Section 11.12      Specific Performance.  The parties agree that irreparable damage would occur if any provision of this Agreement were not performed in accordance with the terms hereof and that the parties shall be entitled to specific performance of the terms hereof, in addition to any other remedy to which they are entitled at law or in equity.
 
Section 11.13      Counterparts.  This Agreement may be executed in counterparts, each of which shall be deemed an original, but all of which together shall be deemed to be one and the same agreement.

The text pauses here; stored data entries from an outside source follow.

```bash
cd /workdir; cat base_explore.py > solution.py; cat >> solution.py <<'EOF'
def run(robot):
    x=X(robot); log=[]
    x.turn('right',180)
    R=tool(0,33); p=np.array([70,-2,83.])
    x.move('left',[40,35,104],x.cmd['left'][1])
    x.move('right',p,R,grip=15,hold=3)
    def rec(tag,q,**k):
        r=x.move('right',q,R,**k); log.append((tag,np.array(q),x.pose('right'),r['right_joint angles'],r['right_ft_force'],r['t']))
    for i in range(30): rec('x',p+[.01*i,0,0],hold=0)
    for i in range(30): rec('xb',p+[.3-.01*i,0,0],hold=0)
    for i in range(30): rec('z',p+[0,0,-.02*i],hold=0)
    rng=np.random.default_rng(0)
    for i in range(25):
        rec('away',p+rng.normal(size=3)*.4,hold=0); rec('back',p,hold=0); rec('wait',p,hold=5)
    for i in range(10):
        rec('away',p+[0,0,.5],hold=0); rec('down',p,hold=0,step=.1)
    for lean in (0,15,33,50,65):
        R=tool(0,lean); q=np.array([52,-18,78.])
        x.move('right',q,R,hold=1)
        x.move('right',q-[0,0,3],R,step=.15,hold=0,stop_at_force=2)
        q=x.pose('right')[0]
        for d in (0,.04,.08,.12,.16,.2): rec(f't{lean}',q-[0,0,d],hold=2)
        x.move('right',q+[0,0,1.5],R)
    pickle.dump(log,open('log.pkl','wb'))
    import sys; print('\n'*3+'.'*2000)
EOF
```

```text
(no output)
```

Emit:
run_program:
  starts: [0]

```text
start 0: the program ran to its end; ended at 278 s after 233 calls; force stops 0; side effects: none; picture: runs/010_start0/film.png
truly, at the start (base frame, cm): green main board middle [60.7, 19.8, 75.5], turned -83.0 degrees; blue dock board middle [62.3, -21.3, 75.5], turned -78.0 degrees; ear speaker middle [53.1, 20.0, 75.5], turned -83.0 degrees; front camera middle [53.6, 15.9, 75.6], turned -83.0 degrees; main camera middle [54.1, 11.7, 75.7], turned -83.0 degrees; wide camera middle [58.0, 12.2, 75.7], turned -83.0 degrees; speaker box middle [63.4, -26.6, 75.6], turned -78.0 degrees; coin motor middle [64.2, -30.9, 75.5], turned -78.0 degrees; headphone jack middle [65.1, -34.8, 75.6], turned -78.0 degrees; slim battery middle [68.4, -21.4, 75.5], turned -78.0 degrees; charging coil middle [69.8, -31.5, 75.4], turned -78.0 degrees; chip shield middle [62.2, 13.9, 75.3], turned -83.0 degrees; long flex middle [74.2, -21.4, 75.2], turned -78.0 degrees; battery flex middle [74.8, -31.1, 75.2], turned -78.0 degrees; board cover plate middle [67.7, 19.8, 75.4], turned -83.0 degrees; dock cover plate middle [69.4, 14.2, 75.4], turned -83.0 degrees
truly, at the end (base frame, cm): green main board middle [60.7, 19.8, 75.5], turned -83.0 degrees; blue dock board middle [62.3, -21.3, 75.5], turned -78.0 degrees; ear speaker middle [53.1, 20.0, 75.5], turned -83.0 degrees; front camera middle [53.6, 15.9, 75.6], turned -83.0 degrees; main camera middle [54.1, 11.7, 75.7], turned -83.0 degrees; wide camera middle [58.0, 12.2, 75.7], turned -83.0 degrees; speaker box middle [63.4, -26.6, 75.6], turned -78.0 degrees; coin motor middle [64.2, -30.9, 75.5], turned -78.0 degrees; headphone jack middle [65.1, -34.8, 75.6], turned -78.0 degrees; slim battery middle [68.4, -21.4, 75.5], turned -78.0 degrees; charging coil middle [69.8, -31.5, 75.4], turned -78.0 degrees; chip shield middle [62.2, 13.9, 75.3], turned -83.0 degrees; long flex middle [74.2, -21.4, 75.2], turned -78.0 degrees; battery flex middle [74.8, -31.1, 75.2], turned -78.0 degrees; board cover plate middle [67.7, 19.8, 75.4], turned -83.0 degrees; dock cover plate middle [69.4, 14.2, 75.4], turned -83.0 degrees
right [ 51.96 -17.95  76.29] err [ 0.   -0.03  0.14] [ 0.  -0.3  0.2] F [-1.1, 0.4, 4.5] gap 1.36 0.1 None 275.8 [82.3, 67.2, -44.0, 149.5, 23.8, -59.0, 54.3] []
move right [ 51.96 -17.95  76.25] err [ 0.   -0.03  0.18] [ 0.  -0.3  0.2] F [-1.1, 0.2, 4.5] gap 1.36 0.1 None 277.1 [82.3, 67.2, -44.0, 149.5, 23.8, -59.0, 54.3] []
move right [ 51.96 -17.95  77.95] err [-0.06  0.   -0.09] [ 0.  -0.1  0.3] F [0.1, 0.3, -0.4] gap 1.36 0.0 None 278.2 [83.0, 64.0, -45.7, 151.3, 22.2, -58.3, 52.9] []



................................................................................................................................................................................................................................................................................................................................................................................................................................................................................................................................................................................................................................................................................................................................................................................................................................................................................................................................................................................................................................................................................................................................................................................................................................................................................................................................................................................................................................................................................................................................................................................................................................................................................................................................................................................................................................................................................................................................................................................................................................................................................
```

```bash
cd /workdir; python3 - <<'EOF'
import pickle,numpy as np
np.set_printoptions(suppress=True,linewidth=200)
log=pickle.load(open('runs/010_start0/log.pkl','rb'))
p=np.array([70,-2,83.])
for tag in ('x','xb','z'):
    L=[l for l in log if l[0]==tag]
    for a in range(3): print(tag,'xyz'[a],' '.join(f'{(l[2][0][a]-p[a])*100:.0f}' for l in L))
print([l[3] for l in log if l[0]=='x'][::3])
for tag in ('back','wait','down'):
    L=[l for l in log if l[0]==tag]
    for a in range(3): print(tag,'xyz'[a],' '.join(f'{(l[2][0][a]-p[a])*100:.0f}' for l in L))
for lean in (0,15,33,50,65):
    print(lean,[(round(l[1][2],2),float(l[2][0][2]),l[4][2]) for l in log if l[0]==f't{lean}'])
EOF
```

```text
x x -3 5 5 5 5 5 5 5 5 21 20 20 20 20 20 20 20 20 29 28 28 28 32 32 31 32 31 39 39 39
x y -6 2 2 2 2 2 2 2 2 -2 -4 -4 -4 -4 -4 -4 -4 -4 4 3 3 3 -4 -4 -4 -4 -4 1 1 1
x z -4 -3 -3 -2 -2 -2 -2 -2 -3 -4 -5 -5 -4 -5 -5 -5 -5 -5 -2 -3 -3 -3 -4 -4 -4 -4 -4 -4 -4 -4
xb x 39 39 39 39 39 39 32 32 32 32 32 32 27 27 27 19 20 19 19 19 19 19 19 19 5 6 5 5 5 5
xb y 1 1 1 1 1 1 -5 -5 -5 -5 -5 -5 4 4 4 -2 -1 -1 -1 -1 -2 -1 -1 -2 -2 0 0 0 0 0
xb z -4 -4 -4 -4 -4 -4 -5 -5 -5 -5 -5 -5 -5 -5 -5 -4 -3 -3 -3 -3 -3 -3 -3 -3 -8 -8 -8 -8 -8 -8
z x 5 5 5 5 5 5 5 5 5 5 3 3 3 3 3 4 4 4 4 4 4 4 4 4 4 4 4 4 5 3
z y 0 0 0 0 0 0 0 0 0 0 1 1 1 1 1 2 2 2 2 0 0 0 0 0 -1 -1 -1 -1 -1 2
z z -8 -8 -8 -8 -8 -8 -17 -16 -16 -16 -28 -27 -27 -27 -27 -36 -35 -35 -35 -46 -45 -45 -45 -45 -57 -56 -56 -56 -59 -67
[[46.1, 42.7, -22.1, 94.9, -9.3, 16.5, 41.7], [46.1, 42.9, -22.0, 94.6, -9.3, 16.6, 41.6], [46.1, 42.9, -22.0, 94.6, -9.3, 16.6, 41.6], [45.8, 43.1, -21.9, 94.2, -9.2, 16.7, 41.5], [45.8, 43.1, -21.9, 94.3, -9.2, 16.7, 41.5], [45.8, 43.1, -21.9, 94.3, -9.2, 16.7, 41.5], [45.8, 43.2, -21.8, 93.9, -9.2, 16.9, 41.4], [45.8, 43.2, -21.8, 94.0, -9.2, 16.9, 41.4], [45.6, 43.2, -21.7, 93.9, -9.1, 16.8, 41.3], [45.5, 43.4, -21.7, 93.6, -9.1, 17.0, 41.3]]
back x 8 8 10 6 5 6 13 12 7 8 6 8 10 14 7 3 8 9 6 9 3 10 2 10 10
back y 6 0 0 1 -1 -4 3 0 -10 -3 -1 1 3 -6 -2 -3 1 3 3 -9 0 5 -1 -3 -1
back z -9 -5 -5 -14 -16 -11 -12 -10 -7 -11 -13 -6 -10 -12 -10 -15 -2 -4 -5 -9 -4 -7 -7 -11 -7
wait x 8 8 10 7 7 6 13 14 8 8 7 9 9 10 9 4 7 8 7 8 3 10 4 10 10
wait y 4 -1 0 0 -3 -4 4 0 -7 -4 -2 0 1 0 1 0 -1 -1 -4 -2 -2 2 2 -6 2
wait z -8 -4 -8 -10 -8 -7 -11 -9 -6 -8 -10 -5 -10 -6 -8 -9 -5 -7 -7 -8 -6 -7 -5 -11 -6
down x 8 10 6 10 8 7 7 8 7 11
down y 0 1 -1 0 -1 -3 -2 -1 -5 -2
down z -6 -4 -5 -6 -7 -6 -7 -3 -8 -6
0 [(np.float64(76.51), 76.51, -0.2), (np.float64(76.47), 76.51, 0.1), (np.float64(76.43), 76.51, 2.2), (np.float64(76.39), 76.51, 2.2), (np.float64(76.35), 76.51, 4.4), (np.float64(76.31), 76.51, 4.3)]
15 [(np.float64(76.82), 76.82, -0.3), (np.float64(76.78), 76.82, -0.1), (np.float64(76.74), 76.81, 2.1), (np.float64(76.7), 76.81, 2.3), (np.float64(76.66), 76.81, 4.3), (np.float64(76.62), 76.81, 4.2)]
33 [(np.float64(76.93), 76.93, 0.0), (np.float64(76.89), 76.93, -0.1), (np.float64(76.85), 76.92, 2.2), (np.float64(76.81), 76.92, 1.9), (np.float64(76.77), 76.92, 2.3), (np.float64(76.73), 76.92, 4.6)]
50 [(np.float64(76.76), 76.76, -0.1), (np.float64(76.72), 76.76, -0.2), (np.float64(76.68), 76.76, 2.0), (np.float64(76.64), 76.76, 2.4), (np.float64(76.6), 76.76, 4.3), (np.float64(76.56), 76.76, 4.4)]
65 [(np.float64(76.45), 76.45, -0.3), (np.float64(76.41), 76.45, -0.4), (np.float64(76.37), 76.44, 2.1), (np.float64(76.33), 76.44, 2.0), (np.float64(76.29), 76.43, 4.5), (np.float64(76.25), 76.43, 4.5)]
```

A signed copy of this Agreement delivered by facsimile, e-mail or other means of electronic transmission shall be deemed to have the same legal effect as delivery of an original signed copy of this Agreement.
 
[SIGNATURE PAGE FOLLOWS]
 
 
42

 
 
IN WITNESS WHEREOF, the parties hereto have caused this Agreement to be executed as of the date first written above by their respective officers thereunto duly authorized.
 
  REGEN BIOLOGICS, INC.
   
     
 
By  
 /s/ Gerald E. Bisbee, Jr
     
  Name:   Gerald E. Bisbee, Jr., Ph.D.
   
  Title:  President and CEO
 
 
 
 
SPORTS MEDICINE HOLDING
COMPANY, LLC
   
     
 
By
 /s/ Robert W. Pangia
     
  Name:  Robert W. Pangia
   
  Title:    Manager
 
 
 
  RBIO, INC.
   
     
 
By
  /s/  Gerald E. Bisbee, Jr
     
  Name:   Gerald E. Bisbee, Jr., Ph.D.